The Tower of Monshanjik had been named for the wizard-architect who had designed the sea-maze millennia before. The maze was the only means of reaching the great harbour of Imrryr and its secrets had been carefully guarded, for it was their greatest protection against sudden attack. The maze was complicated and pilots had to be specially trained to steer ships through it. Before the maze had been built, the harbour had been a kind of 'inland lagoon, fed by the sea which swept in through a system of natural caverns in the towering cliff which rose between lagoon and ocean. There were five separate routes through the sea-maze and any individual pilot knew but one. In the outer wall of the cliff there were five entrances. Here Young Kingdom ships waited until a pilot came aboard. Then one of the gates to one of the entrances would be lifted, all aboard the ship would be blindfolded and sent below save for the oar-master and the steersman who would also be masked in heavy steel helms so that they could see nothing, do nothing but obey the complicated instructions of the pilot. And if a Young Kingdom ship should fail to obey any of those instructions and should crush itself against the rock walls, well Melnibone did not mourn for it and any survivors from the crew would be taken as slaves. All who sought to trade with the Dreaming City understood the risks, but scores of merchants came every month to dare the dangers of the maze and trade their own poor goods for the splendid riches of Melnibone.

The Tower of Monshanjik stood overlooking the harbour and the massive mole which jutted out into the middle of the lagoon. It was a sea-green tower and was squat compared with most of those in Imrryr, though still a beautiful and tapering construction, with wide windows so that the whole of the harbour could be seen from it. From Monshanjik Tower most of the business of the harbour was done and in its lower cellars were kept any prisoners who had broken any of the myriad rules governing the functioning of the harbour. Leaving Cymoril to return to the palace with a guard, Elric entered the tower, riding through the great archway at the base, scattering not a few merchants who were waiting for permission to begin their bartering, for the whole of the ground floor was full of sailors, merchants and Melnibonean officials engaged in the business of trade, though it was not here that the actual wares were displayed. The great echoing babble of a thousand voices engaged in a thousand separate aspects of bargaining slowly stilled as Elric and his guard rode arrogantly through to another dark arch at the far end of the hall. This arch opened onto a ramp which sloped and curved down into the bowels of the tower.

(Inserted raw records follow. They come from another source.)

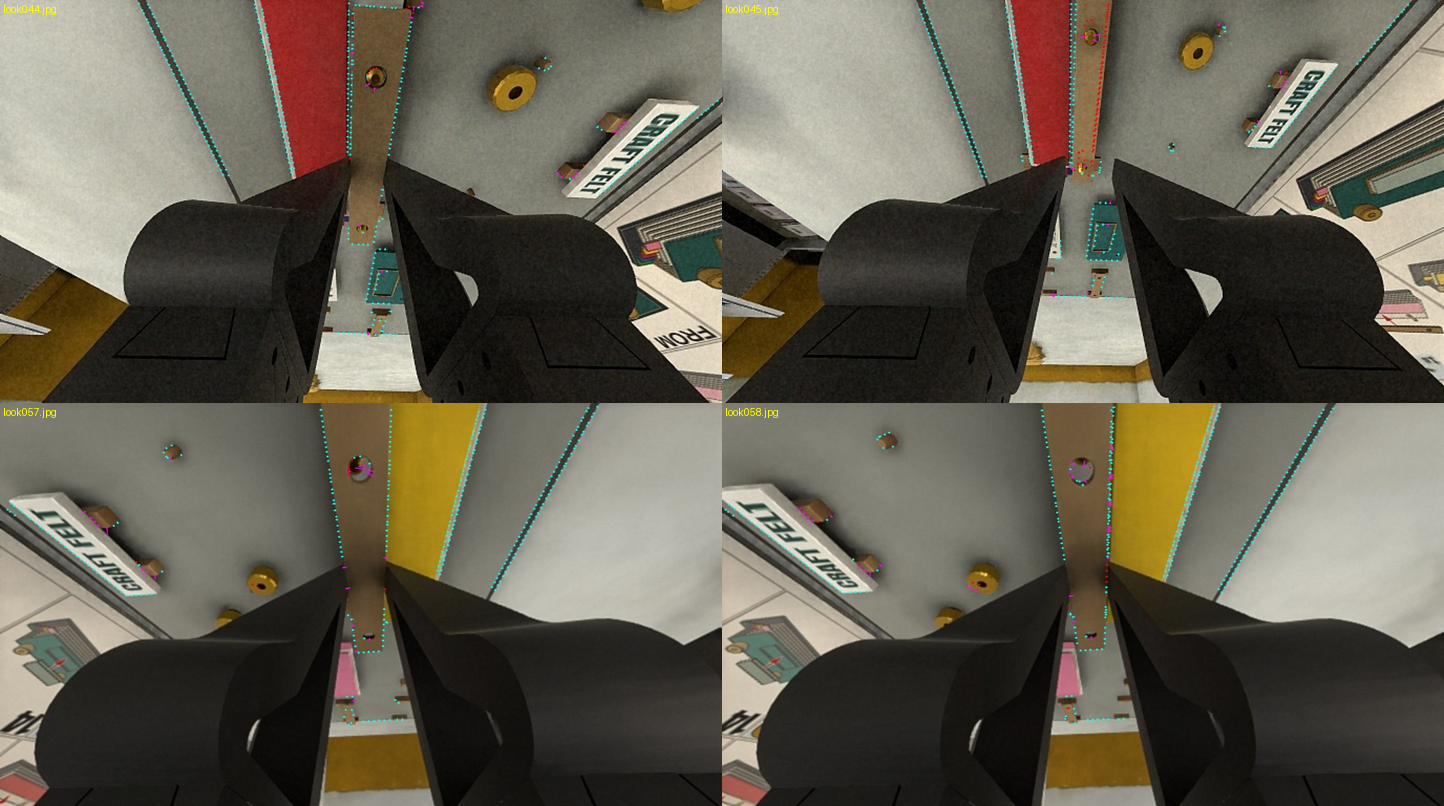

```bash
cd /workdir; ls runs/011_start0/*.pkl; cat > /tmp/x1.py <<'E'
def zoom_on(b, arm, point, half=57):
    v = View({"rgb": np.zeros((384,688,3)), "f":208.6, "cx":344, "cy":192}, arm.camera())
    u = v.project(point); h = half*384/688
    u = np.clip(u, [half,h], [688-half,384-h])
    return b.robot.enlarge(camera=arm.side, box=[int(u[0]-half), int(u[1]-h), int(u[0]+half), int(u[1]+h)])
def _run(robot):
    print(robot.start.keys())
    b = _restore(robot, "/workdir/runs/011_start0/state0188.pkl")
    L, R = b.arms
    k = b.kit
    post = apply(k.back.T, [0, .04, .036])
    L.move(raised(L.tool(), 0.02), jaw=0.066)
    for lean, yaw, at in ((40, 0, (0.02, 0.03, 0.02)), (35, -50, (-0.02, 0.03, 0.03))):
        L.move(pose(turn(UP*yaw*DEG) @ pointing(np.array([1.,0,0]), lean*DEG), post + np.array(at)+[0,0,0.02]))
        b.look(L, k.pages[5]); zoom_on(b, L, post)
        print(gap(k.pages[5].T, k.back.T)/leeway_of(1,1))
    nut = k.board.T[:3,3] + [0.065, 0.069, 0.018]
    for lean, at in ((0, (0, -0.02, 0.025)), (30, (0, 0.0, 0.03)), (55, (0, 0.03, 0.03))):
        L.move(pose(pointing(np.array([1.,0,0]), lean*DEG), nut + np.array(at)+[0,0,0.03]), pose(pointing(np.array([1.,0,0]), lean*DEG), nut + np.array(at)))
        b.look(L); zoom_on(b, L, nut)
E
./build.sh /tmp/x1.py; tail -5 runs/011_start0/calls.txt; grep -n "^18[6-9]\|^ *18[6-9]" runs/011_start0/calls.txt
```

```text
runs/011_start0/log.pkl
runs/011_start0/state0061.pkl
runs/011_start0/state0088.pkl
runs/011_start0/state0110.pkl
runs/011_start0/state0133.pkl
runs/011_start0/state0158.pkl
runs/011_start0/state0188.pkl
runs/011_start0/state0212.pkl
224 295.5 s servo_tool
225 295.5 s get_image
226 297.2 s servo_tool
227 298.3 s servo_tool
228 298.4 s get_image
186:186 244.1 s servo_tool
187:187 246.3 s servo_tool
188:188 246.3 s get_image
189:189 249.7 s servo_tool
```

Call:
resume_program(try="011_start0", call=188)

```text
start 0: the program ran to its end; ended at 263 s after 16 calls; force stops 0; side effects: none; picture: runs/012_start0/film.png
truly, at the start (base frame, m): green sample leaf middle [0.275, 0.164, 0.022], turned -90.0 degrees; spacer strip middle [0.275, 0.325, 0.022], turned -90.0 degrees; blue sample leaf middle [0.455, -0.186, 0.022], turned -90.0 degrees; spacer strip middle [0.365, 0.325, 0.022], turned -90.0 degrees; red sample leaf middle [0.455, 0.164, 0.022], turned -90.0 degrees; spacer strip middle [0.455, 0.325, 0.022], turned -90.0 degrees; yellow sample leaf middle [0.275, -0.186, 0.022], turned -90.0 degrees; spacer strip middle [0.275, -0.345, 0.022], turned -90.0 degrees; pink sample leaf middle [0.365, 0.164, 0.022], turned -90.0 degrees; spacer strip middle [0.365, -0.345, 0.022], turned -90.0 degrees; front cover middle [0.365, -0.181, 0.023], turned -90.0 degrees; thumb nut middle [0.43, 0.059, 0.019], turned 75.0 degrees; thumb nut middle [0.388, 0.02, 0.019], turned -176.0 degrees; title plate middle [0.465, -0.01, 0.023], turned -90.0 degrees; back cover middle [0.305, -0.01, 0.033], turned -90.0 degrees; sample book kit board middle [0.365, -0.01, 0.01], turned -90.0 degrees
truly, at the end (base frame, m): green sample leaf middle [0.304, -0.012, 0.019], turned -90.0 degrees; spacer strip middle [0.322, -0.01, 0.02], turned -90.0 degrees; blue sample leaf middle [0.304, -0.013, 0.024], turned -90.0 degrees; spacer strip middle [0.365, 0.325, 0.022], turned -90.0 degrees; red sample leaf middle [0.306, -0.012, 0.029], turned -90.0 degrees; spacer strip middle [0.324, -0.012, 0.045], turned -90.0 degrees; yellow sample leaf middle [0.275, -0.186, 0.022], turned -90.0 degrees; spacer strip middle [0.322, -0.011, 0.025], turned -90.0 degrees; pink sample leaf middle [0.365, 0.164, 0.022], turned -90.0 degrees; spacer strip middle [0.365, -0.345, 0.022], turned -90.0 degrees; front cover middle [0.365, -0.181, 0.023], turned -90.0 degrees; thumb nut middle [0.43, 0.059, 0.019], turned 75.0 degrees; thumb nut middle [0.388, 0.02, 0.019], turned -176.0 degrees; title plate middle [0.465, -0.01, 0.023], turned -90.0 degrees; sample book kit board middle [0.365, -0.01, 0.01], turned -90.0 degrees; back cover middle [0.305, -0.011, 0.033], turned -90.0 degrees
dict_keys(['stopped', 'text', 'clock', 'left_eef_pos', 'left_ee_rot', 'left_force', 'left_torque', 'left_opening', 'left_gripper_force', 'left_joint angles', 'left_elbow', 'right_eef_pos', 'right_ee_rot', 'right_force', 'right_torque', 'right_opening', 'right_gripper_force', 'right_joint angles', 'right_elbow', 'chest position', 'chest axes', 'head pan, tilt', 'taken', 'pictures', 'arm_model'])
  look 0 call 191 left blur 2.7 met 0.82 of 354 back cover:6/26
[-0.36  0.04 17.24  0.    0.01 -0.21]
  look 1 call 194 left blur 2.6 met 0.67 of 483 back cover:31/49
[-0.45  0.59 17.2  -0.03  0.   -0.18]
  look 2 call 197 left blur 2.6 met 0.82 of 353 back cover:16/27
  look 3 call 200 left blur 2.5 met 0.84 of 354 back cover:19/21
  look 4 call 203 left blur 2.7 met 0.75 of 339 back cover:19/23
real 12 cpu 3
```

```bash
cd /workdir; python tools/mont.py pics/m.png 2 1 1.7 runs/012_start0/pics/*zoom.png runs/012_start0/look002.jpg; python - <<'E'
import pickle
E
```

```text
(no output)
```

Down this ramp clattered the horsemen, passing slaves, servants and officials who stepped hastily aside, bowing low as they recognised the emperor. Great brands illuminated the tunnel, guttering and smoking and casting distorted shadows onto the smooth, obsidian walls. A chill was in the air now, and a dampness, for water washed about the outer walls below the quays of Imrryr. And still the emperor rode on and still the ramp struck lower through the glassy rock. And then a wave of heat rose to meet them and shifting light could be seen ahead and they passed into a chamber that was full of smoke and the scent of fear. From the low ceiling hung chains and from eight of the chains, swinging by their feet, hung four people. Their clothes had been torn from them, but their bodies were clothed in blood from tiny wounds, precise but severe, made by the artist who stood, scalpel in hand, surveying his handiwork.

The artist was tail and very thin, almost like a skeleton in his stained, white garments. His lips were thin, his eyes were slits, his fingers were thin, his hair was thin and the scalpel he held was thin, too, almost invisible save when it flashed in the light from the fire which erupted from a pit on the far side of the cavern. The artist was named Doctor Jest and the art he practised was a performing art rather than a creative one (though he could argue otherwise with some conviction): the art of drawing secrets from those who kept them. Doctor Jest was the Chief Interrogator of Melnibone. He turned sinuously as Elric entered, the scalpel held between the thin thumb and the thin forefinger of his fight hand; he stood poised and expectant, almost like a dancer, and then bowed from the waist.